All of the posted solutions require pre-computing all eight magic squares. I wanted to offer a few suggestions on how to generate them -- or at least show what I did.

We can start with two observations: a) the "middle" of any 3x3 magic square must be 5, and b) the "magic sum" must be 15.

Here's a way to think about the "magic sum". The sum of numbers 1-9 is 45. The three horizontal rows will include all 9 numbers (and thus sum to 45). And since there are three rows, each row will sum to 45/3 = 15.

It takes a bit of pen and paper to see that the middle must be 5 (or at least, it took me some trial and error). But once we know these two things, we can think in terms of the 4 "pairs" that can go on opposite sides of the 5:

1 and 9
2 and 8
3 and 7
4 and 6

So for example, if 4 goes Top/Left, we know that 6 must go Bottom/Right (since the "magic sum" must be 15, and 5 is in the middle)

A bit more on pen/paper will show that only two of these pairs fit in the "corners":

2 and 8
4 and 6

The other two pairs must be "wedged" inside the corner paris (e.g., top middle, bottom middle). And once we set our four corners, there is only 1 way to place the rest of the numbers.

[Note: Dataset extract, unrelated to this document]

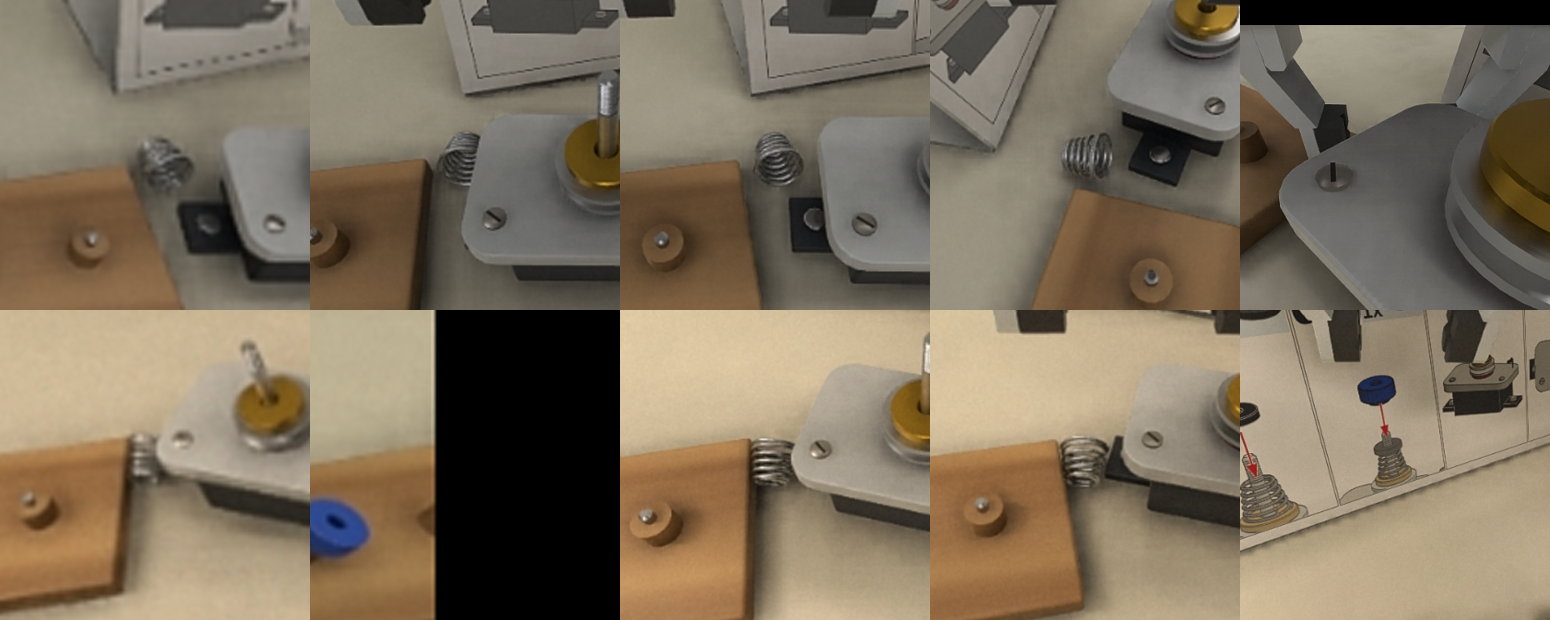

This is enough to show that there are 8 magic matrices. There are 4 possible ways to place the 4 and 6 pair (the 4 could go in Top/Left, Top/Right, Bottom/Right, Bottom/Left). Then once we place the 4 and 6, there are two different ways we could place the 2 and 8.

To acutally generate these matrices, I started with one "seed" (which happend to be the first magic matrix I found):

[4 3 8]
[9 5 1]
[2 7 6]

From ths seed, we can rotate it clockwise 4 times (so the 4 appears in each corner). And then from each rotation, we can place the remaining digits either clockwise, or counterclockwise around the 5 (going counterclockwise is equivalent to getting the "mirror" of the matrix along a diagonal).

These two matrix manipulations are also great helper functions to have handy on other problems.